Sejauh ini, LSI hanya meletakkan figur Airlangga dan Puan pada posisi calon wakil presiden.
“Mereka masih bisa mengoptimalkan potensinya. Mungkin sekarang masih disebut menjadi cawapres karena angka (elektabilitas) masih kecil. Tapi, begitu Juni 2023 mereka sudah menjadi calon yang kuat, tidak menutup kemungkinan mereka jadi capres yang potensial,” tegas Ardian.
Sementara itu, Arya Fernandes Kepala Departemen Politik dan Perubahan Sosial Center for Strategic International Studies (CSIS) mengungkapkan, latar kepuasan terhadap pemerintahan Jokowi-Ma’ruf Amin tidak akan banyak berperan dalam Pilpres 2024.
Karena, Jokowi tidak bisa ikut berkompetisi lagi sebagai petahana.
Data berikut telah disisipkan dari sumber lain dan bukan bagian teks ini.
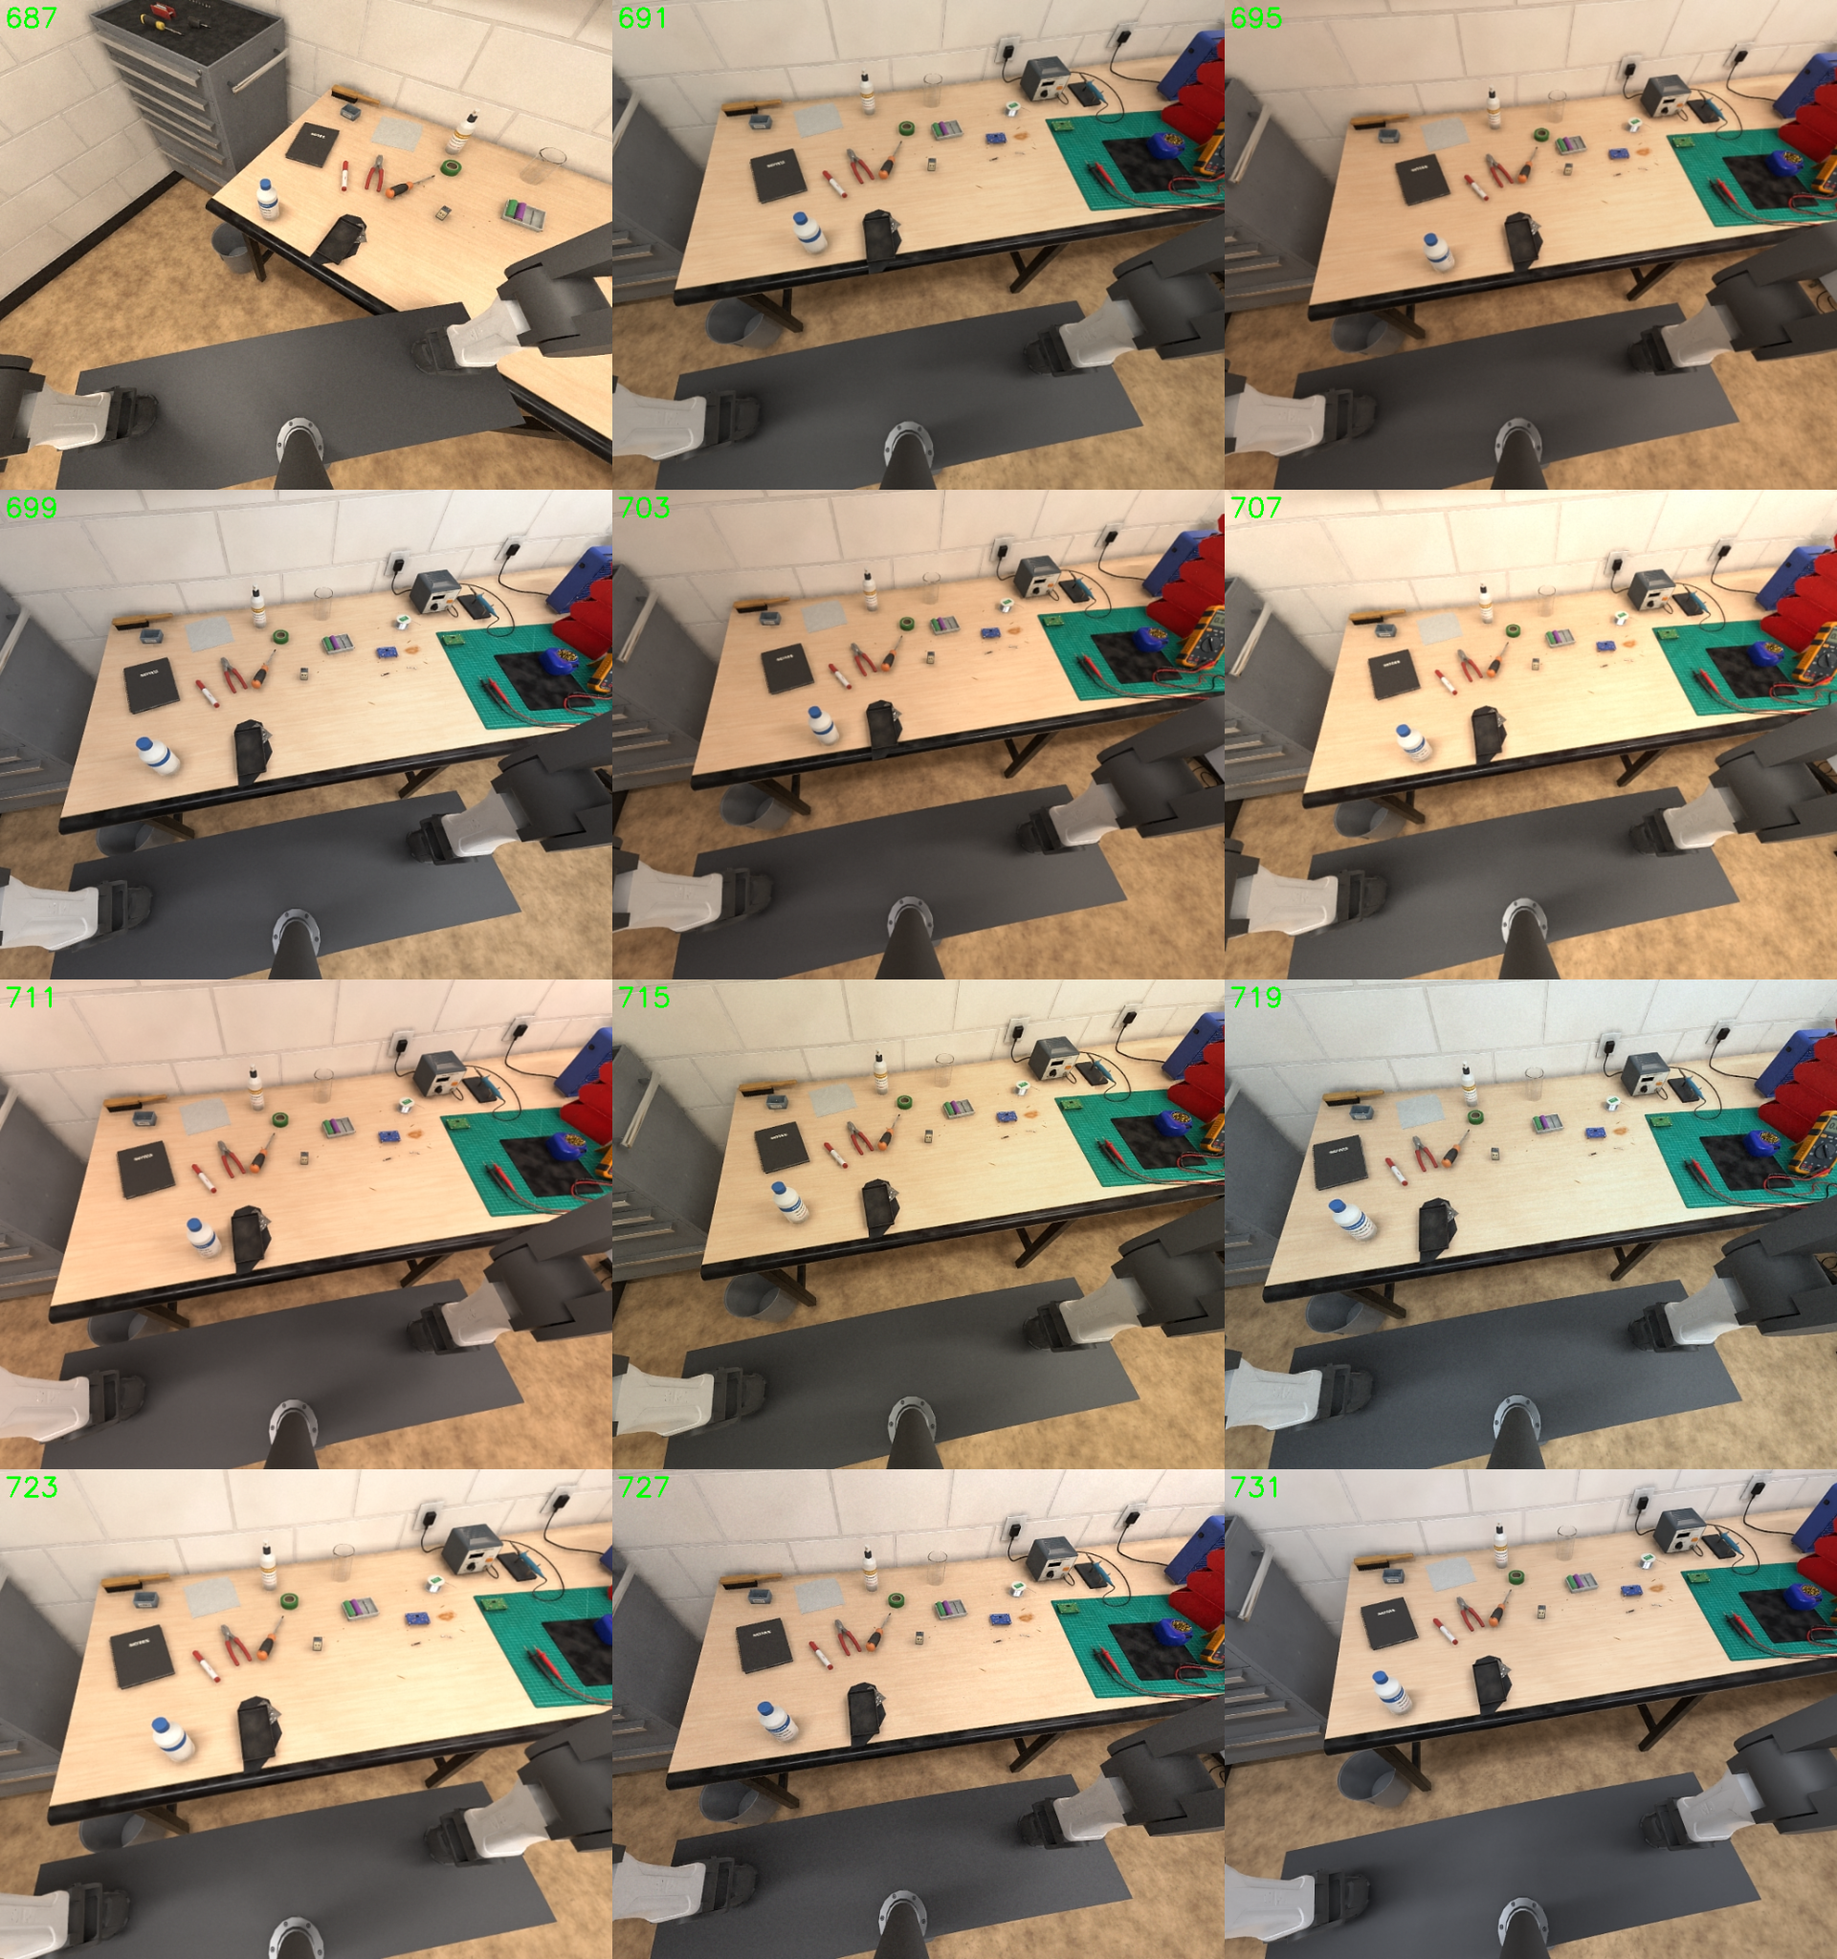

“Saya kira faktor kepuasan dan ketidakpuasan mungkin ada pengaruhnya pada perolehan partai tertentu. Tapi, menurut saya faktor determinan suara partai bukan soal puas atau tidak pada pemerintahan,” ujar Arya.
Menurutnya, ada beberapa faktor penentu dalam perolehan suara partai pada Pemilu 2024. Pertama, kandidat yang diusung dalam Pemilu Legislatif (Pileg 2024). Kekuatan sosok kandidat masih menjadi acuan utama publik untuk menjatuhkan pilihan ke partai tertentu.
“Faktor utama naik-turun suara partai itu adalah, pertama, siapa kandidat yang akan mereka calonkan di DPR RI, DPRD. Tetap faktor kandidat yang diusung,” katanya.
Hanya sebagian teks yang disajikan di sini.